Nordic Monitor
A Turkish intelligence-linked charity managed by jihadists has intensified its activities in Mali following the coup in August, which offered a powerful incentive for Ankara to increase its presence in West Africa.
The Foundation for Human Rights and Freedoms and Humanitarian Relief (İnsan Hak ve Hürriyetleri ve İnsani Yardım Vakfı, or IHH), one of the backbones of the political agenda abroad of the government of President Recep Tayyip Erdoğan, announced its ongoing projects in Mali including the construction of four mosques.
NGOs and organizations supported by the Turkish government are building schools and mosque complexes in African countries to spread a radical Islamist ideology and increase Erdoğan’s influence on the continent. Most of those projects are funded by government agencies.
Ankara intends to expand its influence over the transition process in Mali in line with Turkey’s Africa policy. Turkish Foreign Minister Mevlüt Çavuşoğlu was the first high-level, non-African official to visit the Sahel country after the coup in August.
According to its press release, the IHH will construct four mosques and three healthcare centers in the country. Mosques will be built in the capital of Bamako and in Mali’s western province of Kayes.
The IHH is a front charity that is known as a tool of Turkish intelligence agency MİT and has been under investigation by the Turkish police. It was accused of smuggling arms to al-Qaeda-affiliated jihadists in Syria. The IHH was also employed in the transport of wounded Islamic State in Iraq and Syria (ISIS) and al-Qaeda fighters by ambulance from Syria to Turkey.
Besides the front charities, Turkish agencies such as the Turkish Cooperation and Coordination Agency (TIKA), the Presidency for Turks Abroad and Related Communities (Yurtdışı Türkler ve Akraba Topluluklar Başkanlığı, or YTB) diaspora agency, the Yunus Emre Institute and indoctrination and proselytizing entity the Maarif Foundation are the main institutions functioning as the long arm of Turkey’s President Erdoğan in Africa.
On August 18, soldiers mutinied at the Kati military base outside of Bamako and detained President Ibrahim Boubacar Keita, Prime Minister Boubou Cisse and a number of senior military officers and civilian cabinet officials. Keita announced his resignation and the dissolution of the cabinet and the National Assembly on national television.
Foreign Minister Çavuşoğlu visited Bamako on September 9 and met with the members and head of the National Committee for the Salvation of the People as well as Khatir Mahamat Saleh Annadif, the special representative of the UN secretary-general and the head of the UN Multidimensional Integrated Stabilization Mission in Mali (MINUSMA), and Pierre Buyoya, the African Union high representative for Mali.
The Erdoğan government helped save the IHH from legal troubles in Turkey while mobilizing resources and diplomatic clout to back the IHH in global operations.

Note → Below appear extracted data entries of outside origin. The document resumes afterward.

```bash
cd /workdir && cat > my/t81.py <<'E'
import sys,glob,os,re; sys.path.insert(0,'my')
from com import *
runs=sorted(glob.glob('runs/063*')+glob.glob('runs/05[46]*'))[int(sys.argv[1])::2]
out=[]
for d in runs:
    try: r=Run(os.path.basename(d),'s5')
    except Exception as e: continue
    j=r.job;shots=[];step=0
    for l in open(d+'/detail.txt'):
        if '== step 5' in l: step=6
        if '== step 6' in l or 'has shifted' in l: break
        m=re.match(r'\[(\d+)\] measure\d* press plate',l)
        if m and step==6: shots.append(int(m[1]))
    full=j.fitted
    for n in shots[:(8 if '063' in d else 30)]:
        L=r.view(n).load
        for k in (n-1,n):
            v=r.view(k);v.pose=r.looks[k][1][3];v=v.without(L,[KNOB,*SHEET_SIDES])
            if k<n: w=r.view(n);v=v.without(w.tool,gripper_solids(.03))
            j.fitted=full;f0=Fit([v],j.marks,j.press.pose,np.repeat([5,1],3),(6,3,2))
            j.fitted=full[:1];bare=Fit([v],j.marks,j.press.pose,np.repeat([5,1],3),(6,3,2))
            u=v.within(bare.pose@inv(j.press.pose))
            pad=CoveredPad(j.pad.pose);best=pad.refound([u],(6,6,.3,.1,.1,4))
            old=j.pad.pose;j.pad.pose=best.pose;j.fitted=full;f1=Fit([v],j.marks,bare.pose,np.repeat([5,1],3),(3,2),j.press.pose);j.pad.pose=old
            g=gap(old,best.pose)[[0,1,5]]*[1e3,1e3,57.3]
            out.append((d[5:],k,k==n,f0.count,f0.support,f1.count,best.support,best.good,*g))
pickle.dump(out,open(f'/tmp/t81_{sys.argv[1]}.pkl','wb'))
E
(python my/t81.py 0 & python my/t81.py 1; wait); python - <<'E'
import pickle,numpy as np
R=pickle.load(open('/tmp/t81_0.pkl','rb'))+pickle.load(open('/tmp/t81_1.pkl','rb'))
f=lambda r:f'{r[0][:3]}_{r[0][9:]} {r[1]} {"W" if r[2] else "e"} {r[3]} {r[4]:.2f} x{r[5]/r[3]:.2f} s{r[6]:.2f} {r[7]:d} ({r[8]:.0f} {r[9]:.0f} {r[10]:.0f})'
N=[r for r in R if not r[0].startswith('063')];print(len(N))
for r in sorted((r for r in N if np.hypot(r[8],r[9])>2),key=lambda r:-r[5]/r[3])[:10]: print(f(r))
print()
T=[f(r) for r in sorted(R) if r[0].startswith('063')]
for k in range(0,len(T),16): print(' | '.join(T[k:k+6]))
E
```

Nordic Monitor previously released a Turkish police intelligence report positing how the jihadist Libyan Ben Ali group was conducting its illegal activities with help of IHH Vice President Hüseyin Oruç and its then-South and East Anatolian Coordinator Selahattin Ozer. According to the report, the Ben Ali group moved between Turkey and Syria to provide logistical support, purchase arms and transport wounded fighters for al‐Qaeda‐affiliated terrorist organizations in Syria.
The Turkish police also investigated the IHH’s links to al-Qaida, but President Erdoğan halted the case in 2014. According to the investigation into al-Qaeda cells in Turkey, İbrahim Şen (37), a convicted al-Qaeda terrorist who was detained in Pakistan on alleged al-Qaeda links and transferred to Guantanamo, where he was kept until 2005, was running a recruitment and trafficking drive between Turkey and Syria and using the IHH to cover the terror network.
Due to his political cover from the government, Şen was saved from his legal troubles. He was arrested in January 2014 and indicted in October 2014 but let go at the first hearing of the trial in October 2014. Turkish police officers were then dismissed and the investigation was hushed up.
The IHH had also been flagged by Russia as an organization that smuggled arms to jihadist groups in Syria, according to intelligence documents submitted to the UN Security Council on Feb. 10, 2016. Russian intelligence documents even furnished the license plate numbers of trucks dispatched by the IHH loaded with arms and supplies bound for al-Qaeda-affiliated groups including the Nusra Front.
The leaked emails of Berat Albayrak, the son-in-law of President Erdoğan and former finance and treasury minister, also implicated the IHH in arming Libyan factions. The secret document found in leaked emails tells the story of how the owner of a bankrupt shipping and container company asked for compensation from the Turkish government for damage his ship sustained while transporting arms between Libyan ports at the order of Turkish authorities in 2011. The document revealed all the details of a Turkish government-approved arms shipment to rebels in a ship contracted by the IHH.